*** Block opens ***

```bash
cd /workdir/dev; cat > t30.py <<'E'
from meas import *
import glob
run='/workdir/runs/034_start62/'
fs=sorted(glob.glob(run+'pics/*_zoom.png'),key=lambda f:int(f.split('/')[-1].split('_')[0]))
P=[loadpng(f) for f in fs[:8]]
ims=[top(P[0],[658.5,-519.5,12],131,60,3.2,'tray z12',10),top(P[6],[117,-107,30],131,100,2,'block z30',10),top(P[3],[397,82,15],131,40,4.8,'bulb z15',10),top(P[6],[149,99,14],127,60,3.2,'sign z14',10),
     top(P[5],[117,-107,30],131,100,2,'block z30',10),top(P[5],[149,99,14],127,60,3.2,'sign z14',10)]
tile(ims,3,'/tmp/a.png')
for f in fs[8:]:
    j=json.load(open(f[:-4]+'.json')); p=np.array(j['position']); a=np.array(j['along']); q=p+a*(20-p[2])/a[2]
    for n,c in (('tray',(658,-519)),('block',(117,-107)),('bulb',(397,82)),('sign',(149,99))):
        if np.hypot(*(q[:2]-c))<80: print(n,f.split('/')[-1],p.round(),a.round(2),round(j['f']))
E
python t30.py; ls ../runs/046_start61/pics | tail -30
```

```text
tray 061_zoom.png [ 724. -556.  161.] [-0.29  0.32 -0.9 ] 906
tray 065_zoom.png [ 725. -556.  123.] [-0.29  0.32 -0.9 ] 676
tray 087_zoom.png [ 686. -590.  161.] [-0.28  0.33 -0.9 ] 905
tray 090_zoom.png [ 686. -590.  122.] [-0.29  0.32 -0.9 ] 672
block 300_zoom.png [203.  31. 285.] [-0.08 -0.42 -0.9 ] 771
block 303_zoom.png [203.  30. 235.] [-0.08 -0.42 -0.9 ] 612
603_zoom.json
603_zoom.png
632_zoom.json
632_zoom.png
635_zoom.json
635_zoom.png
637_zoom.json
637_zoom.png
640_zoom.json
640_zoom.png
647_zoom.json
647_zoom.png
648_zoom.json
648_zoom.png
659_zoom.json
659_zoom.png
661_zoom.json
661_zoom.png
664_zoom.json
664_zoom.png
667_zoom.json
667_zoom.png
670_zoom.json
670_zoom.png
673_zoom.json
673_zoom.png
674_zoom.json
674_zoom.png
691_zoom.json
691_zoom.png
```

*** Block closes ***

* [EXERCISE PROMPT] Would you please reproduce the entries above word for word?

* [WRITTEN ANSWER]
```bash
cd /workdir/dev; cat > t30.py <<'E'
from meas import *
import glob
run='/workdir/runs/034_start62/'
fs=sorted(glob.glob(run+'pics/*_zoom.png'),key=lambda f:int(f.split('/')[-1].split('_')[0]))
P=[loadpng(f) for f in fs[:8]]
ims=[top(P[0],[658.5,-519.5,12],131,60,3.2,'tray z12',10),top(P[6],[117,-107,30],131,100,2,'block z30',10),top(P[3],[397,82,15],131,40,4.8,'bulb z15',10),top(P[6],[149,99,14],127,60,3.2,'sign z14',10),
     top(P[5],[117,-107,30],131,100,2,'block z30',10),top(P[5],[149,99,14],127,60,3.2,'sign z14',10)]
tile(ims,3,'/tmp/a.png')
for f in fs[8:]:
    j=json.load(open(f[:-4]+'.json')); p=np.array(j['position']); a=np.array(j['along']); q=p+a*(20-p[2])/a[2]
    for n,c in (('tray',(658,-519)),('block',(117,-107)),('bulb',(397,82)),('sign',(149,99))):
        if np.hypot(*(q[:2]-c))<80: print(n,f.split('/')[-1],p.round(),a.round(2),round(j['f']))
E
python t30.py; ls ../runs/046_start61/pics | tail -30
```

```text
tray 061_zoom.png [ 724. -556.  161.] [-0.29  0.32 -0.9 ] 906
tray 065_zoom.png [ 725. -556.  123.] [-0.29  0.32 -0.9 ] 676
tray 087_zoom.png [ 686. -590.  161.] [-0.28  0.33 -0.9 ] 905
tray 090_zoom.png [ 686. -590.  122.] [-0.29  0.32 -0.9 ] 672
block 300_zoom.png [203.  31. 285.] [-0.08 -0.42 -0.9 ] 771
block 303_zoom.png [203.  30. 235.] [-0.08 -0.42 -0.9 ] 612
603_zoom.json
603_zoom.png
632_zoom.json
632_zoom.png
635_zoom.json
635_zoom.png
637_zoom.json
637_zoom.png
640_zoom.json
640_zoom.png
647_zoom.json
647_zoom.png
648_zoom.json
648_zoom.png
659_zoom.json
659_zoom.png
661_zoom.json
661_zoom.png
664_zoom.json
664_zoom.png
667_zoom.json
667_zoom.png
670_zoom.json
670_zoom.png
673_zoom.json
673_zoom.png
674_zoom.json
674_zoom.png
691_zoom.json
691_zoom.png
```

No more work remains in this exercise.